I cringe to think this passage would apply to me if I were not educated from an early age and quite familiar with man-made atrocities, yet it helps me to see, if but a glimpse, what the vast sea of people feel who cannot bring themselves to believe my life was as I say. They get to choose. They get to take the softer easier road of non-belief. They get to ease their minds and let it go and forget and move on because of course my story never happened. Of course, the accused is innocent, of course, he/she would never…

And yet it happened and the only one to pay is the victim who has already paid and paid and paid. We are the ones to come to drink and drug, or have too much sex, or freeze our hearts and bodies. We are the ones who feel the shame and the guilt and cannot trust or let down our guard. We are the ones who come to believe in the deepest part of us, that we are bad, soiled, evil.

It is all backwards and upside down. And it is vile.

It never occurred to me when I first began to tell my life story that I would not be believed. I was there, it was my body, my mind, my heart, and yet the cards were stacked in favor of my brothers from the beginning, before the beginning just by the fact that people will rather believe these atrocities do not happen.

But atrocities do happen. And someone has to pay.
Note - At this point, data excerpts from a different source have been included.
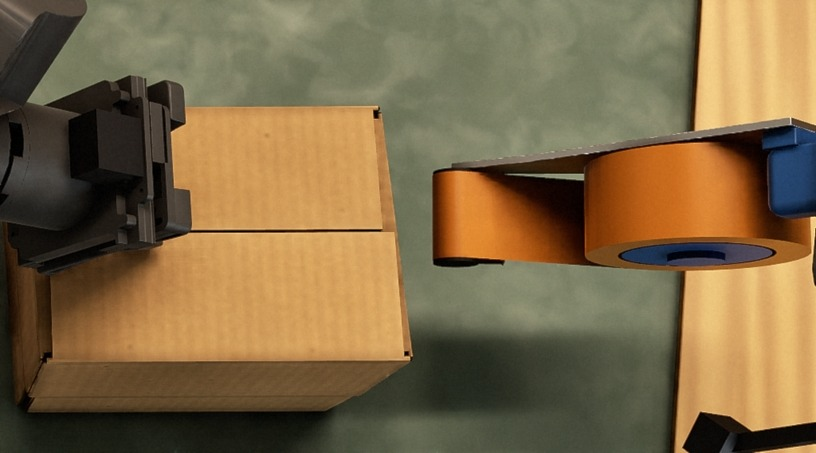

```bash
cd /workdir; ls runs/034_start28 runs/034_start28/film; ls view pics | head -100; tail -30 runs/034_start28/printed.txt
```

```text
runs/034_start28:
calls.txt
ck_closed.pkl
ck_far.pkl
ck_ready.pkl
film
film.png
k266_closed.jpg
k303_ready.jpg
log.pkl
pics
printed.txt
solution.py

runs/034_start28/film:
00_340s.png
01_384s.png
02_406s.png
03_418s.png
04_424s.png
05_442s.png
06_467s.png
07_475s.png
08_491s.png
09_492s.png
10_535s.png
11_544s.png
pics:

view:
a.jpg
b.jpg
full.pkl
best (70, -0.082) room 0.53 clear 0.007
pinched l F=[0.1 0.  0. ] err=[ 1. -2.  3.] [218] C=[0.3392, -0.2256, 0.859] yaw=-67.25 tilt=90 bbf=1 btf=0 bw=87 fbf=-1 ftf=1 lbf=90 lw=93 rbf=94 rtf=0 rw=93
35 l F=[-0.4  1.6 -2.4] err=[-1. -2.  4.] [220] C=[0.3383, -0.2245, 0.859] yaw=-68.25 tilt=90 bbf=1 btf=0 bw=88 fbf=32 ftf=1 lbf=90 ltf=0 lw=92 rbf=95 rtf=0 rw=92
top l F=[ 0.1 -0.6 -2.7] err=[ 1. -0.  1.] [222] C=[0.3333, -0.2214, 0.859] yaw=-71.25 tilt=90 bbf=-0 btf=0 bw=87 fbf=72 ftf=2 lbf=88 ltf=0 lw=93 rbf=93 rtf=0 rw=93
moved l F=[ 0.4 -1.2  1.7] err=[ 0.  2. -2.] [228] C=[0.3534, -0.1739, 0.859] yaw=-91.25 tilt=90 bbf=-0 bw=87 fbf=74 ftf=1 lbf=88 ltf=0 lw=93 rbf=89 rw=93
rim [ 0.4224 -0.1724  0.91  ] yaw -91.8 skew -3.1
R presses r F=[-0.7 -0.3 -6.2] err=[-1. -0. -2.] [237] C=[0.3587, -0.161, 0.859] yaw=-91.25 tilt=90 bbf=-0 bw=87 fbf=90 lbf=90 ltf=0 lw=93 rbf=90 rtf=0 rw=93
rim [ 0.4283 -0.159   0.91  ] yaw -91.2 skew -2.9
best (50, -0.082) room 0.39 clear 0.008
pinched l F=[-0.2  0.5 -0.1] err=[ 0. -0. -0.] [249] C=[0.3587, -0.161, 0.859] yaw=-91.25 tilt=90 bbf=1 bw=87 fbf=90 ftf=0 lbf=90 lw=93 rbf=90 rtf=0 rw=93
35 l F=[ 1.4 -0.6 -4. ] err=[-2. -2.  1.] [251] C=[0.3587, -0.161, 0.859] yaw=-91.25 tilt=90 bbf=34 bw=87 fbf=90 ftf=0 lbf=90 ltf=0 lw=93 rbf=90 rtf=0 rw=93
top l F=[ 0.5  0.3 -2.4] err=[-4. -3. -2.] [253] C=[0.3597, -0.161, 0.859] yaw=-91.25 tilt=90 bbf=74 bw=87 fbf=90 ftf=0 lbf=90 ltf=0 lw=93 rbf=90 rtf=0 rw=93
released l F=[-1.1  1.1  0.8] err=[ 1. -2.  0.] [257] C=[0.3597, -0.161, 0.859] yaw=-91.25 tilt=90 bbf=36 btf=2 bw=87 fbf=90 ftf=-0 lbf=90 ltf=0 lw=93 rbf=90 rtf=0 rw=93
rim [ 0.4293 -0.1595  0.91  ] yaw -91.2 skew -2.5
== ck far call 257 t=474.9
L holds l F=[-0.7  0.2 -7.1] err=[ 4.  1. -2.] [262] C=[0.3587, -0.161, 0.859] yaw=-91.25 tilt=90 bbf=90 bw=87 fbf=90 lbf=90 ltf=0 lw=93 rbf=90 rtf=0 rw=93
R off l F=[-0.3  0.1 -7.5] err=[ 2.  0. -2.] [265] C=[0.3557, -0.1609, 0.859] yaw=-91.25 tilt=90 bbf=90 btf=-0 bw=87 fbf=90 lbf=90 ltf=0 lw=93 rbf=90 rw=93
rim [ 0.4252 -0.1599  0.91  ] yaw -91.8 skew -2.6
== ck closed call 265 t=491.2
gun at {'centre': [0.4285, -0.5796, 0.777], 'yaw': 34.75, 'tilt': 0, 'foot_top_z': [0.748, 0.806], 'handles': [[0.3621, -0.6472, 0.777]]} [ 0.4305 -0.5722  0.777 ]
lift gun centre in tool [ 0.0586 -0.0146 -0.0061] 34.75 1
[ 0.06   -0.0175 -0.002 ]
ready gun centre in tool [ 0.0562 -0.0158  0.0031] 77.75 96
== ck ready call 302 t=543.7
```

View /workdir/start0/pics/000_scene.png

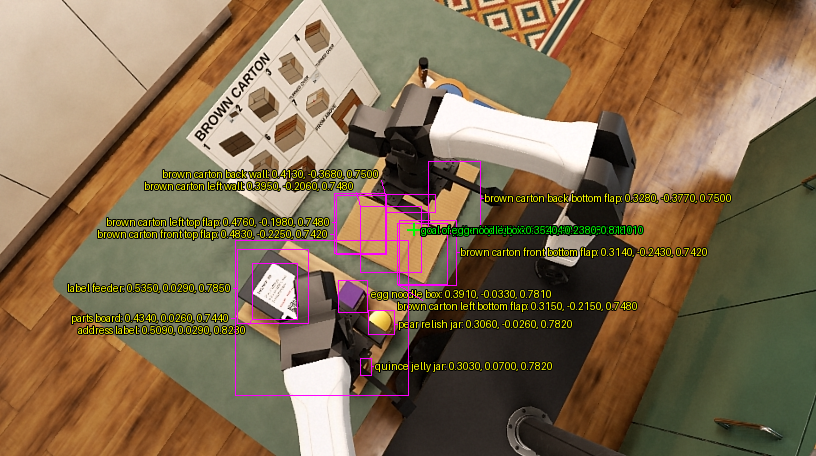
So far, it is nearly always the victim, even more so if he/she dares to speak out. The perpetrators live their lives secure in the fact that victims are rarely believed. They get away with it and never care a whit about those they have broken.

When my sister, Valerie died several of my brothers were over heard at her memorial discussing how bad it would be if people were to find out what they had done. Where was their care for the tortured sister? But they were worried about me and my speaking out so boldly.

I see now there is little I can do. It makes me angry. It makes me sad. It makes my heart hurt for the many millions of abused children who do now, and always will grow up broken inside, while the perpetrators smile sweetly and say “Who, me?”